Menurut Mahfud MD, pentas wayang menjadi agenda rutin tahunan MK dalam setiap menyambut ulang tahunnya. MK didirikan pada 13 Agustus 2003 dan pada 2010 ini, tepat tujuh tahun keberadaan MK. “Tujuan pagelaran adalah dalam rangka peningkatan kesadaran berkonstitusi,” kata Mahfud MD.
Menurut pengikut setia Gus Dur ini, wayang sebagai tradisi kesenian yang masih mengakar kuat di masyarakat dapat menjadi wahana efektif untuk menyosialisasikan pentingnya sadar berkonstitusi kepada setiap warga negara.
Di awal rangkaian pagelaran, Mahfud MD secara simbolis menyerahkan wayang Semar kepada dalang sebagai tanda dimulainya pementasan wayang kulit. Di tengah-tengah pementasan, Ki Manteb membuka dialog dan meminta Ketua MK menjadi narasumber untuk menjelaskan Mahkamah Konstitusi dan pentingnya memahami konstitusi.
Semar: Keadilan Tidak Lahir Jika Hukum Tidak Ditegakkan
Lakon pagelaran ini adalah “Ismoyo Maneges” (Semar Sang Pamomong). Diceritakan, dalam situasi negara sedang bergejolak di segala bidang, ternyata Prabu Duryudana Raja Hastina dan Prabu Puntadewa Raja Amarta bertengkar untuk pembagian wilayah antara Negara Hastina dan Amarta. Pertengkaran belum selesai, datang Ki Lurah Semar melerai pembicaraan kedua Raja itu dan Semar mengajak kedua Raja itu untuk memikirkan nasib para rakyat kecil yang hidupnya serba susah. Menurut Semar, menjadi Raja itu bukan Rajanya Saudara dan Golongan, akan tetapi Rajanya Bangsa.
Saran Ki Lurah Semar tidak diterima dengan baik dan malah dianggap menghalangi kehendak Raja Hastina. Karena di kerajaan Hastina juga ada Brahmana Baru yang bernama Begawan Sukma Lawung yang ternyata tidak senang kedatangan Semar. Persoalan tidak berhenti di situ, Semar ditetapkan menjadi penghalang perundingan Kurawa dan Pandhawa, sehingga Begawan Sukma Lawung mengutus Kurawa dan Harjuna untuk menyingkirkan Semar kalau perlu harus dibunuh. Raden Werkudara diutus mencari Prabu Kresna untuk berunding di Hastina.

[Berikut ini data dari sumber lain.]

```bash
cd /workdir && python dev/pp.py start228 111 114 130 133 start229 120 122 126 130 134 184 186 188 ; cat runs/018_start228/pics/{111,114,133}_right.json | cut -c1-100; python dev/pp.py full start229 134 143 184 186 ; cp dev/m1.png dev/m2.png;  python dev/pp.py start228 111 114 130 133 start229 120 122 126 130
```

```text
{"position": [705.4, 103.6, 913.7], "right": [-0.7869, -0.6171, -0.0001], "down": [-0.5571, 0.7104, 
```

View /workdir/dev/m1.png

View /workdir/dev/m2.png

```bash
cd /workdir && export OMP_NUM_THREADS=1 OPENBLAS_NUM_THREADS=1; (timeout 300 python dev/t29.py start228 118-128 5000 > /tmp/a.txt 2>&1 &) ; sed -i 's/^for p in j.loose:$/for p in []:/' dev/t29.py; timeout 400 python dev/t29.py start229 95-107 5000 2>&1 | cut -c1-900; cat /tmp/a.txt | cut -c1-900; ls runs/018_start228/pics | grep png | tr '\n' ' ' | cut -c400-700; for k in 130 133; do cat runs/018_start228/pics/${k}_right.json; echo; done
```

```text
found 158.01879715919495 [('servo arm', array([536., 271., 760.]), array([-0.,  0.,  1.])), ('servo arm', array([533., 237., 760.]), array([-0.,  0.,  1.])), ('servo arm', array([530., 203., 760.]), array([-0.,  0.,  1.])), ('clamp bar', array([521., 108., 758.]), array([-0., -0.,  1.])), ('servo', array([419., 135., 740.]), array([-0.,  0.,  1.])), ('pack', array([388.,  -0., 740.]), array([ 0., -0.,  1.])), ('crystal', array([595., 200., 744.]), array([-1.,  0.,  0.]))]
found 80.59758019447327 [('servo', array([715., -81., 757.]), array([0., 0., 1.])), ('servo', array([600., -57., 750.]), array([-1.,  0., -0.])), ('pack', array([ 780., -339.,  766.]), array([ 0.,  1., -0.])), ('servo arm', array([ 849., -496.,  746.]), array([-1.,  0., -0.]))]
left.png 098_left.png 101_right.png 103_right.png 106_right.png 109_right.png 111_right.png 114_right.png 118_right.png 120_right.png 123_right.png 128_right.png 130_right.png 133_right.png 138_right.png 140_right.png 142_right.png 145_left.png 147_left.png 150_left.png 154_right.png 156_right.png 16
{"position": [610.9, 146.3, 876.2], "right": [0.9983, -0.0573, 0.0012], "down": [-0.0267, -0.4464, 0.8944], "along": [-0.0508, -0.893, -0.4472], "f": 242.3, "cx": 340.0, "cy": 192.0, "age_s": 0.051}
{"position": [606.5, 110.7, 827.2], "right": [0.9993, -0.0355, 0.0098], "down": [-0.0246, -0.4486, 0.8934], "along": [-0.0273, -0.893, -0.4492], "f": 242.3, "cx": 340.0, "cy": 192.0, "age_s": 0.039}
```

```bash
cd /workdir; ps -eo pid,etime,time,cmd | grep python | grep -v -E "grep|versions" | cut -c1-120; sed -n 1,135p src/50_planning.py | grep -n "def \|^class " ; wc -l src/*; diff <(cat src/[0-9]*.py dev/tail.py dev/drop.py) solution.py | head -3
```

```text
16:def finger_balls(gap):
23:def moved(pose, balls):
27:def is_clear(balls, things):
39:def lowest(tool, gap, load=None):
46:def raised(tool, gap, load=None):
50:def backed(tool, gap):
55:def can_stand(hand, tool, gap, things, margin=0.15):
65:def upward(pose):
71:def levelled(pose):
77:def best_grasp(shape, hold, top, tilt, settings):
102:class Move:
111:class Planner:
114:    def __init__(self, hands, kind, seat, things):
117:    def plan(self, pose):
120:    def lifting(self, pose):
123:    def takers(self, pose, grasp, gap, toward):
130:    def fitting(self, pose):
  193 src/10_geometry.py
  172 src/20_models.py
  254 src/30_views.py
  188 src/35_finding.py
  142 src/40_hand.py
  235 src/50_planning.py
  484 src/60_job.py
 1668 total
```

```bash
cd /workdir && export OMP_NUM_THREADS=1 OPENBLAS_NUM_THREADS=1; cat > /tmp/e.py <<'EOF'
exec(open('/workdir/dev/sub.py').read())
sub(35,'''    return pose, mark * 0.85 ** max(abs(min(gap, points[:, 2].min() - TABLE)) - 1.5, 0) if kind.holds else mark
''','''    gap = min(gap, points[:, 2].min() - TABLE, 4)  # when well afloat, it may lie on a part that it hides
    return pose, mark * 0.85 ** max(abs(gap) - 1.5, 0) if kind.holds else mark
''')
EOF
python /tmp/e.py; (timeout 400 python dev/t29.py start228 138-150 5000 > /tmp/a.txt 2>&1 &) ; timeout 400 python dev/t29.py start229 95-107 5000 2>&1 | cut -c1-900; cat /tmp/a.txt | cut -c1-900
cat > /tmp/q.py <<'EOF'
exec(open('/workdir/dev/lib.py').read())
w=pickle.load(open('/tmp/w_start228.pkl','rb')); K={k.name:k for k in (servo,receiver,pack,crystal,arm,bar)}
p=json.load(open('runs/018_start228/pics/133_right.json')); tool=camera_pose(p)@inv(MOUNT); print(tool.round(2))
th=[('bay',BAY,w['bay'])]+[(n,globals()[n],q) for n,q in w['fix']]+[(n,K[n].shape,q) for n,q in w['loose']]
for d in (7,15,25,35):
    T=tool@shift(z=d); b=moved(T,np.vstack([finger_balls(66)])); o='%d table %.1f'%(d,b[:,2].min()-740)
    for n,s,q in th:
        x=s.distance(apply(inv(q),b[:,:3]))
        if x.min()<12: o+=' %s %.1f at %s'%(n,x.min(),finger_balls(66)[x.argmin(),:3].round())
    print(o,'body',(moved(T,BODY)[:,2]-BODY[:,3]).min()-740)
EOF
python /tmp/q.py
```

Pada akhirnya, Ki Lurah Semar mendapat amanah menjadi Sang Pamomong, dalam arti ngemong semua umat tanpa pandang bulu. Tugas Kyai Semar adalah membela kebenaran dan membela tegaknya hukum menurut undang-undang yang berlaku, karena menurut Kyai Lurah Semar, keadilan tidak akan bisa lahir kalau hukum tidak ditegakkan. Cerita ini sesuai dengan visi misi Mahkamah Konstitusi: Memayu Hayuning Jiwo, Memayu Hayuning Kulowargo, Memayu Rahayuning Sasomo, Memayu Rahayuning Bawono.
Ki Manteb, dalang yang membawakan lakon tersebut, adalah dalang Wayang Kulit Purwa yang mulai terkenal sejak tahun 1980-an. Ia berasal dari daerah Ndoplang, Karangpandan, Kabupaten Karanganyar, Surakarta. (Yazid)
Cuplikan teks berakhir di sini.